Douwe Draaisma zegt het: dat hoe ouder je wordt, hoe levendiger herinneringen zich aan je voordoen. Of zou het bij mij die moeheid zijn, door slaapgebrek? Misschien is het een combinatie van beide. Want vanochtend gebeurde het me weer: Ik las in de krant dat de oostkust van Sri Lanka nu geteisterd is door zware tropische stormen, wegen vol modder, huizen weggevaagd. En ik was ineens weer in Sri Lanka. Ja, ook aan de oostkust.
Het was 1999. Ex en ik zouden eigenlijk beginnen in Sri Lanka, maar we waren van plan om over te steken naar Zuid India. We deden eerst een rondreis. Ik was ooit eerder in Sri Lanka geweest en wilde ook best graag die plekken terug zien: Kandy, de theeplantages, de liggende en staande boeddha in Polloranuwa enzovoort. We eindigden aan de oostkust. Daar bleek pal op het strand tussen de palmbomen er kleine huisjes gebouwd. Het was in bezit van een Britse jongen, die omdat er oorlogsdreiging was aan die Oostkust, er was toen een burgeroorlog gaande, die grond heel goedkoop had weten te bemachtigen. Twee keer in het jaar kwam hij er voor langer. De dagelijkse leiding had Nalin een jongen uit het dorp in de buurt.

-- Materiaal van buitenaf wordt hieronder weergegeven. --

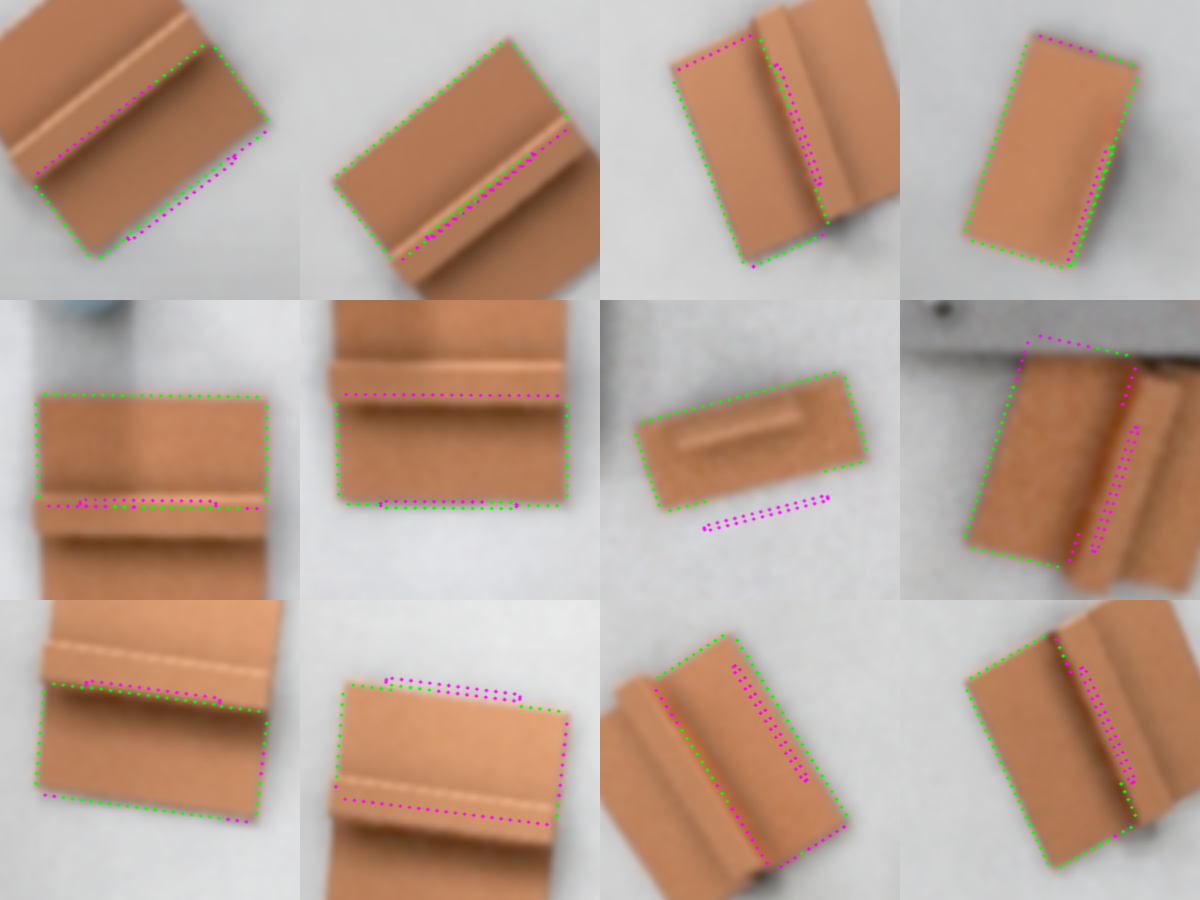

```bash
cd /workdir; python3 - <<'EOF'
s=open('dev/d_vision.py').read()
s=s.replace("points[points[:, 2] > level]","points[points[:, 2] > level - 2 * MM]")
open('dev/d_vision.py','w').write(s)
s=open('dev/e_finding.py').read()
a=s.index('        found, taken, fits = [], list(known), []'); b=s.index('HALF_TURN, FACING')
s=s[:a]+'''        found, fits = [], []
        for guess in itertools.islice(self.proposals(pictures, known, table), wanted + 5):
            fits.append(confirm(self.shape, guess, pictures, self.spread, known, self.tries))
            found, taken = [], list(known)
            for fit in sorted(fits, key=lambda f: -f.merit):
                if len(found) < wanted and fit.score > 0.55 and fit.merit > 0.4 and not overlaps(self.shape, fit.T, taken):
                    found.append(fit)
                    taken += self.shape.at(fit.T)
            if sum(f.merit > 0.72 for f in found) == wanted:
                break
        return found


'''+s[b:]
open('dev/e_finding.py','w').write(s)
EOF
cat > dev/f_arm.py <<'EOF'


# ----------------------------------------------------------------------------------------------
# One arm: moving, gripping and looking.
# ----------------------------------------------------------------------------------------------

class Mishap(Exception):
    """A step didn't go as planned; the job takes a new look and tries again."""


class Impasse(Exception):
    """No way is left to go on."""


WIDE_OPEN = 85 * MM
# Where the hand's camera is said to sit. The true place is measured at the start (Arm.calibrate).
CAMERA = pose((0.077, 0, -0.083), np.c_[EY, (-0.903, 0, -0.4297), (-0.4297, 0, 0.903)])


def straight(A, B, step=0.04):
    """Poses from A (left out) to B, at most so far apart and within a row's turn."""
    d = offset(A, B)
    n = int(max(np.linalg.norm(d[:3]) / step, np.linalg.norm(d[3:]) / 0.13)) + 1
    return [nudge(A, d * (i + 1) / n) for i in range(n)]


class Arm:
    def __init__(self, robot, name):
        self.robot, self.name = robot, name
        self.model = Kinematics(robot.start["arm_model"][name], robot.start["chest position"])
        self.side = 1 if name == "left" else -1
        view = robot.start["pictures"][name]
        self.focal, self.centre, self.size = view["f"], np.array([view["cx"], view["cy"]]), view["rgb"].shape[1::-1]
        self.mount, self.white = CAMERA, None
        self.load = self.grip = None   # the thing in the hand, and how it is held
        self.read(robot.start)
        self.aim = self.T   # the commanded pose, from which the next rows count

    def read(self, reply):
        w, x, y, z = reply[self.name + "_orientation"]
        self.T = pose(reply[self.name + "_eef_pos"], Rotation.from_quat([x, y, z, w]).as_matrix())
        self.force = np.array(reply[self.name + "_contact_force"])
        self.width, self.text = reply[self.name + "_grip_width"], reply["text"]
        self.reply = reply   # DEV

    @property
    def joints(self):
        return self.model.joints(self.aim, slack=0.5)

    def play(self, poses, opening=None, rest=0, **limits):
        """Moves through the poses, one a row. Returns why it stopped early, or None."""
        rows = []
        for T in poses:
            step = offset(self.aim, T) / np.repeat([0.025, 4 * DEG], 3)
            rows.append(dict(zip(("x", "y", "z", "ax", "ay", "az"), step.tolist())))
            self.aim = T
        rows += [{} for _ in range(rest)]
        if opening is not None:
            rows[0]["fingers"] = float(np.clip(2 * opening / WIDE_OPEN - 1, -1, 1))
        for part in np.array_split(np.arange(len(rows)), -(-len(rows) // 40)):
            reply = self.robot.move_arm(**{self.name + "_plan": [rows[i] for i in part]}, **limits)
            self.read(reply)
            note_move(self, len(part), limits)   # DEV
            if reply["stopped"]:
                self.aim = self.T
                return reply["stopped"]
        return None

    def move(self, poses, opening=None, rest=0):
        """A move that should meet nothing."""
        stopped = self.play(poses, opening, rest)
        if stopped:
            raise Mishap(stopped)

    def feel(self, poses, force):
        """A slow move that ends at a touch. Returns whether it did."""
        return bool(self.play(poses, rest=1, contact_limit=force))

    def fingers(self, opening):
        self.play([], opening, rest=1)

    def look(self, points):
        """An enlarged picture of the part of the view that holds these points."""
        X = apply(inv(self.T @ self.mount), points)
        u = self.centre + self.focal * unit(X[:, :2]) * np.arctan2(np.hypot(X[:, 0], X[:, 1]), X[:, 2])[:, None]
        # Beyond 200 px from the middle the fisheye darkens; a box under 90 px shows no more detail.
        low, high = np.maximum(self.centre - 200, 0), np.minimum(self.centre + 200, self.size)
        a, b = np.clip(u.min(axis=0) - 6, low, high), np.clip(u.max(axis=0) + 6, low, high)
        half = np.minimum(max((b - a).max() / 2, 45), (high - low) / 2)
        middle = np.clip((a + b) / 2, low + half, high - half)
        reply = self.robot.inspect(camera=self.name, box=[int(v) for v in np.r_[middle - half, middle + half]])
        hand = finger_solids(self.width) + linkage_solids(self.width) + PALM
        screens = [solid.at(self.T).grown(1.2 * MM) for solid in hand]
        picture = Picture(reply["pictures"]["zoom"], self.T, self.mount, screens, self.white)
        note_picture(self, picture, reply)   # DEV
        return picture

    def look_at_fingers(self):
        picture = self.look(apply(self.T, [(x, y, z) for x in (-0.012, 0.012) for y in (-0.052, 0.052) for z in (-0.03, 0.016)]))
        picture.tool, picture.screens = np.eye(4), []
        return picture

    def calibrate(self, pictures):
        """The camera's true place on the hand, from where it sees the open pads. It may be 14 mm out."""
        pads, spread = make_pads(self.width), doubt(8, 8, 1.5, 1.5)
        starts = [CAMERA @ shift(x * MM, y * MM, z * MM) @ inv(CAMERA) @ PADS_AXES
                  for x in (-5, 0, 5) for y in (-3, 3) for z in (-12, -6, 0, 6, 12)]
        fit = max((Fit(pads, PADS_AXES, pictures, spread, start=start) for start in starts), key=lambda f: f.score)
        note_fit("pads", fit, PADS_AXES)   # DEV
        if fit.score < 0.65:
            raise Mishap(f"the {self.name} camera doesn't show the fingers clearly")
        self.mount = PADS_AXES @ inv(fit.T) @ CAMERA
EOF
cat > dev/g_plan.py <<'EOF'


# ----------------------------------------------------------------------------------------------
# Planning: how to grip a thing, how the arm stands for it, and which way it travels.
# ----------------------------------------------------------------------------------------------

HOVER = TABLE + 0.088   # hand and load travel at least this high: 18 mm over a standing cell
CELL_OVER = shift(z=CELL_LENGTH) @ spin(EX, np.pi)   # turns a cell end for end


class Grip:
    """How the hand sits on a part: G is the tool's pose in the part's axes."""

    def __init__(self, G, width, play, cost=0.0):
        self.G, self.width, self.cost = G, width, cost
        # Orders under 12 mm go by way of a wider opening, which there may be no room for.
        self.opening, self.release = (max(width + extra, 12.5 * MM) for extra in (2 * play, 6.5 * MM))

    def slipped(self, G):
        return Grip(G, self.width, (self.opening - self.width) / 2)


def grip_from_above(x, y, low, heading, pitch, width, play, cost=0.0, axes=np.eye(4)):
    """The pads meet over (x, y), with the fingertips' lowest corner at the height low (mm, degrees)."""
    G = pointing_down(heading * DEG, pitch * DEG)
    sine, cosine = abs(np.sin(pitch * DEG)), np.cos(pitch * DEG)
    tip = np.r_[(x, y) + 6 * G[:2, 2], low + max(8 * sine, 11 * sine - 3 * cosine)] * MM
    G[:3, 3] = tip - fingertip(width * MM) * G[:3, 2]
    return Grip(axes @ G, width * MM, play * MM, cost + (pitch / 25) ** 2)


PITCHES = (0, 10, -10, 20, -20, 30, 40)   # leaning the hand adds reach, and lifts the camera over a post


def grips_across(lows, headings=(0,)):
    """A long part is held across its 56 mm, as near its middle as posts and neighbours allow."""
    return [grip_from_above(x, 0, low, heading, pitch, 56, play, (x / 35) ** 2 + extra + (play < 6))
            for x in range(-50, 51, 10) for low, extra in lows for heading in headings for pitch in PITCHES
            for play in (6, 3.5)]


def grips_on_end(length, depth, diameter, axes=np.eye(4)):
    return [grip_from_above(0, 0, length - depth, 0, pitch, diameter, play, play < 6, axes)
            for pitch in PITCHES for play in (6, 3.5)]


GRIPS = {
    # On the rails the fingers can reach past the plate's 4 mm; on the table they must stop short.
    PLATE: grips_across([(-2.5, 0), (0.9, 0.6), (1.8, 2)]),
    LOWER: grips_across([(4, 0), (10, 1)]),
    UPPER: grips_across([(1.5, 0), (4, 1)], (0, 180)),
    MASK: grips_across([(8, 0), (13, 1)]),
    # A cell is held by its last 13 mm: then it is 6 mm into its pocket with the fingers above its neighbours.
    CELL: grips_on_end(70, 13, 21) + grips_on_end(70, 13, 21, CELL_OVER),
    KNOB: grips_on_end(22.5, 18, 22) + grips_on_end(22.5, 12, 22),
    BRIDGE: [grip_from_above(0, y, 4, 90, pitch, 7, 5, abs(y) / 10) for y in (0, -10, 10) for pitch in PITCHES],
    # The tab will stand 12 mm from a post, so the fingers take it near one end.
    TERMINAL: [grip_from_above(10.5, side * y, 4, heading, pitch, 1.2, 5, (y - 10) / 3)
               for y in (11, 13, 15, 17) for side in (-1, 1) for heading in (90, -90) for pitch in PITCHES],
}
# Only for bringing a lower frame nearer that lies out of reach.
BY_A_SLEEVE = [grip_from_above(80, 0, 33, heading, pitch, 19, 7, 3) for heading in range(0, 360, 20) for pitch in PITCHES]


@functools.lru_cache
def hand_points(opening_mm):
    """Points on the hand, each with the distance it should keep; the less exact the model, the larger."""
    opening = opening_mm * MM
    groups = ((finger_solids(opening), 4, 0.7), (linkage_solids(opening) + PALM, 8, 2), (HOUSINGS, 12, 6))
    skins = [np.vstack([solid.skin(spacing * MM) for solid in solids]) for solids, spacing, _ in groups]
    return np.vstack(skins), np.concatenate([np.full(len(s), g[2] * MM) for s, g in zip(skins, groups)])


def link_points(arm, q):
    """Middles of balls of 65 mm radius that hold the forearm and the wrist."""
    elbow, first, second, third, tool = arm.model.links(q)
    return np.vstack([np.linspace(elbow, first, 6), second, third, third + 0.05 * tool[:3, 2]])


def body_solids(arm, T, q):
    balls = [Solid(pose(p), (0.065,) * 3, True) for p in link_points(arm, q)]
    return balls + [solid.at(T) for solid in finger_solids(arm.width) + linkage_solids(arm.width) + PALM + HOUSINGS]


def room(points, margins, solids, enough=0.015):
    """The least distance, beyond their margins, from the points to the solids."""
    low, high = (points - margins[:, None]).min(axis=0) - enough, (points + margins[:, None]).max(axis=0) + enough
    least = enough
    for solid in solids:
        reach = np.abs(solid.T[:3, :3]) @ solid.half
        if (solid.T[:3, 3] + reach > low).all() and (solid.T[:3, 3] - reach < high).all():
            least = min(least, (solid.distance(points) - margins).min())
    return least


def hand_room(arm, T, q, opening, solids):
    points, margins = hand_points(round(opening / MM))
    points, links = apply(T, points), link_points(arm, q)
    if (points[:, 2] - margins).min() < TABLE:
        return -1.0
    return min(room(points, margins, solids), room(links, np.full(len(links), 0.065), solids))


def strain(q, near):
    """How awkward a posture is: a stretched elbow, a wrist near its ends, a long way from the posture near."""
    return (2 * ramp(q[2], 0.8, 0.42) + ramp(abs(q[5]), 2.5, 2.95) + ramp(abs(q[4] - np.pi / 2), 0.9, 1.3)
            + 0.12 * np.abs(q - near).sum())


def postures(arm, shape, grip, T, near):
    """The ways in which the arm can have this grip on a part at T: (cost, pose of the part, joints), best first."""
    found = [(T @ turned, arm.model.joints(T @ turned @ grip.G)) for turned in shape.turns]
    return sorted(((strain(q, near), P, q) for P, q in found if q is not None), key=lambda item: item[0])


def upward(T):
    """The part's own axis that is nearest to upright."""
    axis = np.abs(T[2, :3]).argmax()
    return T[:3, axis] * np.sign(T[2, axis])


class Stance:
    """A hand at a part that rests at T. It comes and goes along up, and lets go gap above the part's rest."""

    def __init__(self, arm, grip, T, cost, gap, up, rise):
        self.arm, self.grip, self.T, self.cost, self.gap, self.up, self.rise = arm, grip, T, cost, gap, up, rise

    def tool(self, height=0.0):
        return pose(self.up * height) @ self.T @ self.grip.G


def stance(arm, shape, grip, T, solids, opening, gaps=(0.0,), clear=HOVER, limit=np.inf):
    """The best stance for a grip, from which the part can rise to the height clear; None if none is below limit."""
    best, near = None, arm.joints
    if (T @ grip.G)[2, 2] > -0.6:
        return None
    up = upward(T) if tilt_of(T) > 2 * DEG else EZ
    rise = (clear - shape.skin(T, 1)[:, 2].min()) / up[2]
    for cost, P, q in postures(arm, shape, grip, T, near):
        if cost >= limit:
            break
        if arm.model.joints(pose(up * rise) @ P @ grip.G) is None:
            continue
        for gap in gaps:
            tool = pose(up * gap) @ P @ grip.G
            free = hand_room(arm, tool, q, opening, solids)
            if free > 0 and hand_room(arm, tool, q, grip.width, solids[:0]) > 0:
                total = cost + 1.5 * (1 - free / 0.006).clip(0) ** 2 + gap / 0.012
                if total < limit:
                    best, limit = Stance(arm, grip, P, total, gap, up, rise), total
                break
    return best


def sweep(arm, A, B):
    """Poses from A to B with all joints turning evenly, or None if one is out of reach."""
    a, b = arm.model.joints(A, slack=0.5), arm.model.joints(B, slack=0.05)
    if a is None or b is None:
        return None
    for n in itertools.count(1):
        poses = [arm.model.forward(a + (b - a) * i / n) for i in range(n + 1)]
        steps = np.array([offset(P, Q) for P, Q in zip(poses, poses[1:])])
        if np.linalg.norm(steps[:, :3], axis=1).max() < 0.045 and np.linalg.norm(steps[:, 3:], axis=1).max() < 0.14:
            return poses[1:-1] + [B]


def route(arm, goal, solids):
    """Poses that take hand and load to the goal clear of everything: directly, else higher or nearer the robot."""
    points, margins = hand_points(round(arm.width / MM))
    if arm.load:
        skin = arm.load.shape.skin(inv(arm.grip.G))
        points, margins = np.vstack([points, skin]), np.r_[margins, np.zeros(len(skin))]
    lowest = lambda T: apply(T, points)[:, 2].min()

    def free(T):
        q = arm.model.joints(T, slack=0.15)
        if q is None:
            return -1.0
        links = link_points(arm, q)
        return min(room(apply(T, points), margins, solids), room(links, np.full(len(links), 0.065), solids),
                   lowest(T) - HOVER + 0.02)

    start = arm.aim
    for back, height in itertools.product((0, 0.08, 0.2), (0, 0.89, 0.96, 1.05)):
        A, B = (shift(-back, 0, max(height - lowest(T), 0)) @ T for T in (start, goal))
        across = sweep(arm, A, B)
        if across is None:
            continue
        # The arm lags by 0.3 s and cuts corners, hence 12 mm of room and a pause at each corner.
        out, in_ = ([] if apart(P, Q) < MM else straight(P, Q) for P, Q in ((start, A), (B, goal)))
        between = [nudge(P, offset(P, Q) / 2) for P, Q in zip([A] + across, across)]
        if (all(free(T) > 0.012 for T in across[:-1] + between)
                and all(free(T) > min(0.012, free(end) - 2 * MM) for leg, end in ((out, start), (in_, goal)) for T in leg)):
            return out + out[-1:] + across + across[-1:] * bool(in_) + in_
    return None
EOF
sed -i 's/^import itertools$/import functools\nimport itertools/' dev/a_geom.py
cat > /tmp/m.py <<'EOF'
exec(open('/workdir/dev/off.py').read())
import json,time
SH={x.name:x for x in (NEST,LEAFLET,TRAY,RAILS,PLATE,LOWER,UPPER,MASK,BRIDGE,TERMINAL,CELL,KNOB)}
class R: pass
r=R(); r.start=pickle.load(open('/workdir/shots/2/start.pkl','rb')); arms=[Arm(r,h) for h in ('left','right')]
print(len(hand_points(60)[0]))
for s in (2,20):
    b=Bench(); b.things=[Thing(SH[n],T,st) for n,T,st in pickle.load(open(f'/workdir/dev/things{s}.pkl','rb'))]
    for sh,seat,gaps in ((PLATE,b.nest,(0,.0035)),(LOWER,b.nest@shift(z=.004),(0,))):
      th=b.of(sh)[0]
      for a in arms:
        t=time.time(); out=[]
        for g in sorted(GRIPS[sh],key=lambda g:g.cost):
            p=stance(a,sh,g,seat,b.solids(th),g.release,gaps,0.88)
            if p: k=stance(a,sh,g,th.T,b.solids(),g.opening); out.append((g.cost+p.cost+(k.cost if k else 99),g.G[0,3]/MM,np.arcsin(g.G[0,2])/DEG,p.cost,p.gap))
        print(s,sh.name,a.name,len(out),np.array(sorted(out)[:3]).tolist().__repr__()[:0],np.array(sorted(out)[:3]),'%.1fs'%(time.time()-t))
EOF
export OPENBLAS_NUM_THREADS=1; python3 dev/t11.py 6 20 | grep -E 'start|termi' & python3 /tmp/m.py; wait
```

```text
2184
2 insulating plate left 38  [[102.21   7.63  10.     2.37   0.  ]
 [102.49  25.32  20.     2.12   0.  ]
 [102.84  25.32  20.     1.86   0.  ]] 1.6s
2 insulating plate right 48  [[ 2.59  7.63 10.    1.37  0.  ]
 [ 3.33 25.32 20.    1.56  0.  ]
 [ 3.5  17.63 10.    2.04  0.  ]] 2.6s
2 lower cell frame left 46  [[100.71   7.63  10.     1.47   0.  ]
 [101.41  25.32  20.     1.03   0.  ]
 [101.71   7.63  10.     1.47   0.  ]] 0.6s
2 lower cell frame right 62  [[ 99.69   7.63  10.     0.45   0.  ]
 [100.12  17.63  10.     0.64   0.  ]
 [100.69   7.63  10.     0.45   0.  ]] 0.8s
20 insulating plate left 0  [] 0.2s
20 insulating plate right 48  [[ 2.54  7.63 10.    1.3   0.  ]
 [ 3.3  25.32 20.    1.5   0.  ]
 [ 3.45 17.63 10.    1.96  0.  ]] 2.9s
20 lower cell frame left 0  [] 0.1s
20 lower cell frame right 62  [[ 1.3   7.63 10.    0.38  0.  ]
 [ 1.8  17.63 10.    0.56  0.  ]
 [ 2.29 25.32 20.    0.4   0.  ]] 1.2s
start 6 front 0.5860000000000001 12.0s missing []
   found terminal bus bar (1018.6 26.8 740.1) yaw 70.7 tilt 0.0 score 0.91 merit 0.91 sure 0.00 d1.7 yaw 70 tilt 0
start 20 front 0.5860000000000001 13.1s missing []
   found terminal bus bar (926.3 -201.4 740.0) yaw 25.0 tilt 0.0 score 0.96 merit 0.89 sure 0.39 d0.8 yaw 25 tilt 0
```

Wij streken er neer en bleven er. Een hele maand Zuid-India was toch een brug te ver... Pal achter ons huisje woonde een oude man met zijn gezin, in een rieten huisje, op het strand. Elke dag wandelde hij naar een fragipani-boom met witte bloemen, raapte die gevallen waren van de grond en legde die neer bij zijn hindoeïstisch huisaltaartje. Hij bleek de boekhouder te zijn van Tsunami. Zo heette het daar en dat was natuurlijk lang voordat de echte tsunami, vijf kaar later, ook deze kust teisterde...
Die boekhouder kon goed Engels en hij vertelde dat Nalin in het dorp een gezin had, met vrouw en kinderen, maar hier, op Tsunami de vrijgezelle jongen uithing, vrouwen versierde en in het dorp ondertussen de tiran en dictator was. Hij was plotsklaps de rijkste van het dorp geworden met de macht om dorpelingen in te huren voor Tsunami. Besluiten wie er mocht gaan bouwen, wie hij als timmerman inhuurde, van welke visser hij de vis kocht, voor het restaurantje. Nalin deed zich goed voor bij de Brit omdat hij als enige van het dorp vlot in het Engels kon babbelen, maar had verder geen kaas gegeten van boekhouden en geldbeheer: dat deed deze oude man: alles was van hem afhankelijk.
Hij had er verdriet van: 'Nalin is evil...', sprak hij. Wanneer de Brit kwam moest de boekhouding tip-top zijn en de boekhouder werd zo ver mogelijk weggehouden van Tsunami. In die tijd mocht hij het terrein niet op en bezocht Nalin hem bij zijn huis. We maakten het mee dat de Brit zou komen en Nalin werd steeds zenuwachtiger. Hij staakte zijn versierpogingen en de oude man vertelde dat de dag voor de aankomst van de Brit, Nalin huilend bij hem thuis was geweest. Dan had hij toch ook weer met Nalin te doen: hij kende hem al vanaf dat hij een baby was.
We hebben een kort gesprekje gehad met de Brit, we waren tenslotte longstay-guests. Hij hoopte zich ooit te kunnen vestigen aan de kust. Als de burgeroorlog voorbij zou zijn, zou die oostkust weleens booming kunnen worden. Onderwijl verdiende hij in het westen geld, om te blijven investeren. Hij had ook het gevoel goed werk te doen, omdat hij werkgelegenheid en iets van economie had gebracht, in wat anders een godverlaten dorpje aan die oostkust was gebleven.
En nu is die oostkust dus geteisterd. Net als toen bij de tsunami vraag ik me af wat er over is van Tsunami. Toen dacht ik nog: zou die oude man nog leven? En staat zijn rieten huis er nog? Tsunami was gebouwd uit steen. Nu weet ik zeker dat die oude man allang overleden is.. .Maar ik zie hem nu zó voor me. Zijn vriendelijke met rimpels doorgroefde smalle donkerbruine gezicht. 's Avonds bij zonsondergang liep hij vaak met zijn vrouw het strand op tot vlak bij de zee en samen keken ze uit over die verkleurende einder.